719/0/10116 HEATH ROAD
01-JUN-10 Ramsdon Heath
(South of)
87
Farmhouse at Chithams Farm

GV II
Farmhouse; late C14 or early C15; extended in the mid-late C19 and early C20. The medieval hall and cross-wing are of timber frame construction, partially rebuilt and clad in brick. The C19 and early C20 additions are of brick. The pitched roofs are tiled.

The timber-framed and weatherboarded building to the north of the house, possibly a dovecot, is not of special interest.

PLAN: The house is of five bays and two storeys, of which the hall and cross wing form the three bays to the north. The cross-wing projects slightly to the rear of the hall, and its first-floor gable end is jettied to the front. The gable of the C19 wing to the south also projects forward slightly, in balance with the medieval cross wing. To the south of that is the early C20 extension.

EXTERIOR:
The main east elevation presents two full gable ends to the front, flanking the hall range, with an additional larger half hipped gable end to the south. The medieval cross-wing is to the north and has a steeply pitched roof. There is a chimney on the east slope of the hall range roof, and there are two other chimneys to the rear of the main hall and cross-wing range. The front door and main entrance to the house is at the south end of the east elevation of the hall range. To the rear the hall range is concealed behind the early C20 west extension. All windows are C19 or modern timber mullioned casements.

INTERIOR:
At the south end of the hall range is a door to the rear of the modern hallway, forming a cross passage with the front door. The upper part of another door, framed by a pointed arch formed by chamfered braces, can be seen at the north end of the west wall. There are also studs surviving at ground-floor level on this length of wall, and fragments of timber framing survive in the east wall, now covered in plaster. The ground floor of the hall range has been subdivided into a hall, corridor and living room, the latter with medieval stop chamfered ceiling beams and a modern brick fireplace. The north wall of this room is shared with the cross-wing, and contains medieval wall studs and a substantial post with down braces to either side. On the hall side, these are pegged for a dais, bench and canopy. The ground floor ceiling of the two bay cross-wing consists of substantial joists supported by a large unchamfered transverse beam braced to posts on either side. The quality of the timber here suggests that this was the service end.

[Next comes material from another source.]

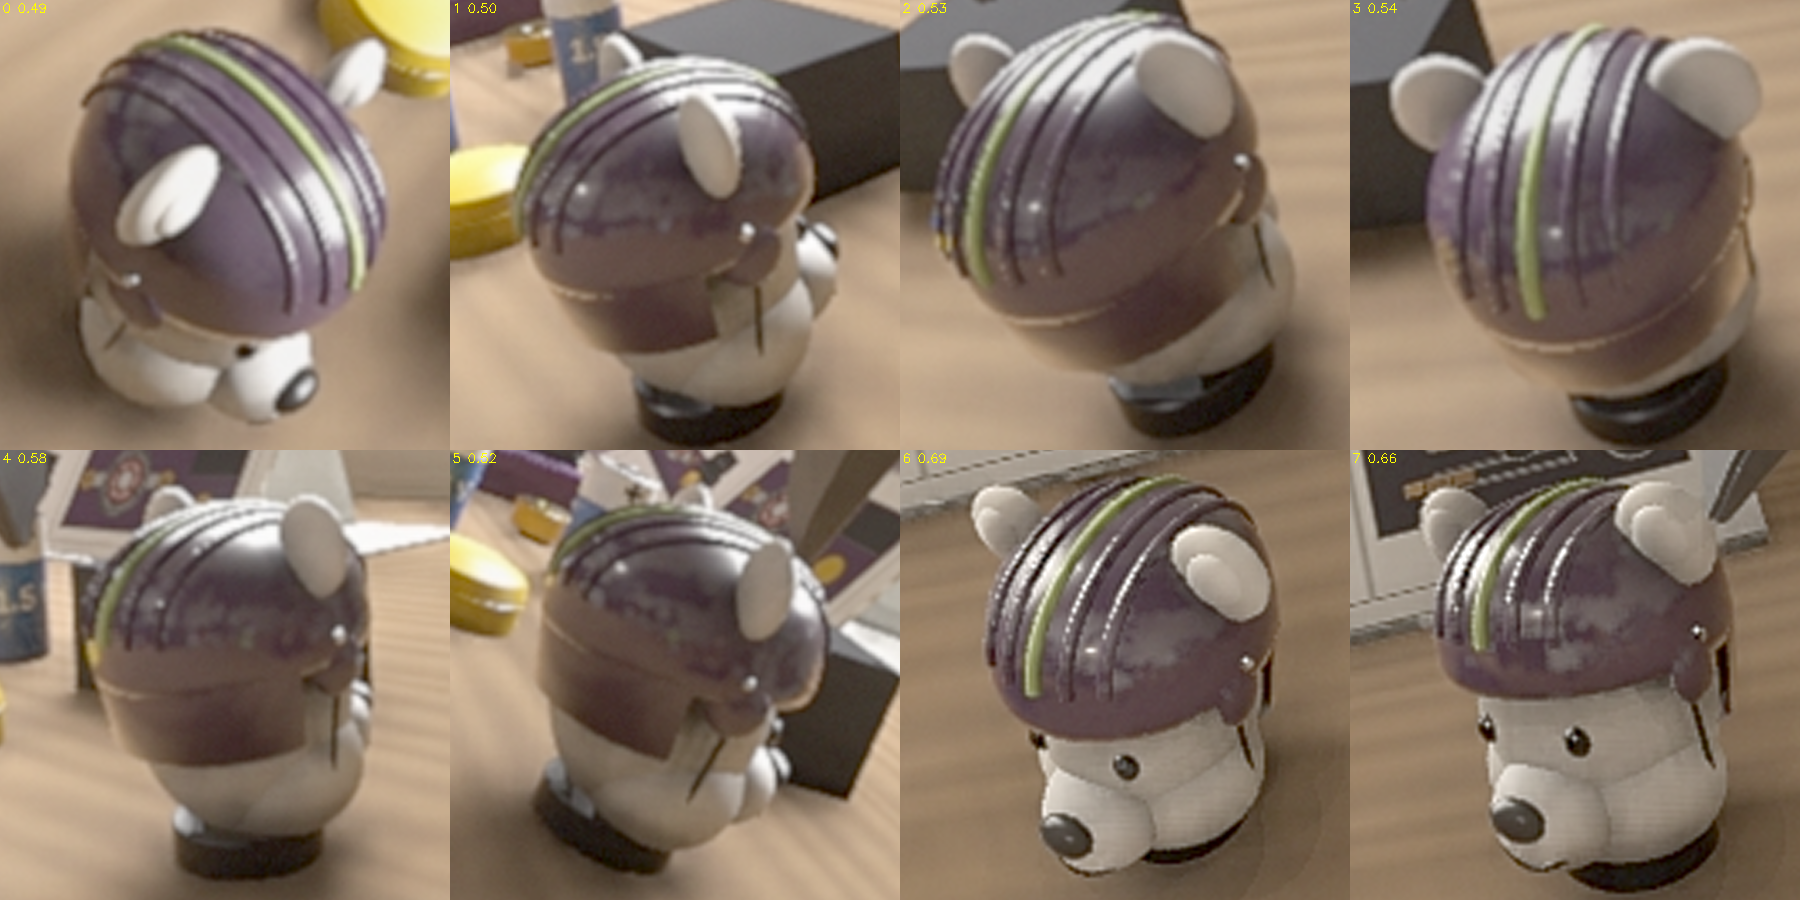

Access to the first floor of the cross-wing is now from a first-floor corridor above the hall, but there is evidence that there was originally a stairwell at the west end of the cross-wing. The small Tudor arched door in the first-floor west wall may have been to a garderobe. The walls at first-floor level contain medieval studs behind which are down braces designed to be seen from the inside and outside of the hall. Elements of original windows survive at the east end, including grooves for sliding shutters. A substantial, slightly curved tie beam across the centre of the room supports a moulded crown post, and the beam is braced to create a single wide arch spanning the width of the room, the braces chamfered and moulded to jowled posts. The crown post is braced to rafters and the crown plate; this has been truncated, and the roof modified in the C20 by the addition of purlins and struts to either side of the crown post. Most of the original collars and rafters remain.

HISTORY: Chithams Farm is an isolated farmstead to the west of the village of Ramsden Heath, consisting of a farmhouse, barn and possible dovecot (modified for use as a shed). The house, the historic core of which is a timber framed hall and cross-wing, occupies the north-west corner of a moated enclosure, while the barn is immediately to the east, but outside the moat. The date of the moat is uncertain; most were constructed in the C13 or early C14. The house can be more closely dated. The hall and cross-wing share the same frame, and the hall framing is typically late C14 or early C15; the top-plate scarf joints are face halved and bridled, indicating a date after 1375.

The cross-wing seems to have been constructed with two storeys, but the originally open hall was ceiled in the late C16 or C17; a chimney stack would have been built at the same time to replace the open hearth. Substantial additions to the building were made in the C19. By the time of the 1874 OS map an additional cross-wing had been added to the south, and a small wing attached to the north elevation. Between 1896 and 1922 the house was further extended by additions to the south and west. There has been some loss of timber framing to the south end of the hall, and the roof is of C19 or C20 construction.

REASONS FOR DESIGNATION: The farmhouse at Chithams Farm, a medieval hall with cross-wing extended in the C19 and early C20, is designated at Grade II for the following principal reasons:

* Historic interest: The hall with its cross-wing is an early vernacular building, the fabric of which survives substantially intact. The fine quality of detail is indicative of its status, which is reinforced by the presence of the surrounding moat and the substantial barn to the east.
* Architectural interest: Techniques used in its construction provide significant evidence of local building traditions.
* Group value: The hall and cross-wing form an important component, with the scheduled moat and barn, of a medieval farmstead.

This text is from the original listing, and may not necessarily reflect the current setting of the building.

Reasons for Listing

The farmhouse at Chithams Farm, a medieval hall with cross-wing extended in the C19 and early C20, is recommended for designation at Grade II for the following principal reasons:

* Architectural interest: The hall with its cross-wing is an early vernacular building, the fabric of which survives substantially intact. The fine quality of detail is indicative of its status, which is reinforced by the presence of the surrounding moat and the substantial barn to the east.
* Historic interest: Techniques used in its construction provide significant evidence of local building traditions.
* Group value: The hall and cross-wing form an important component, with the scheduled moat and barn, of a medieval farmstead.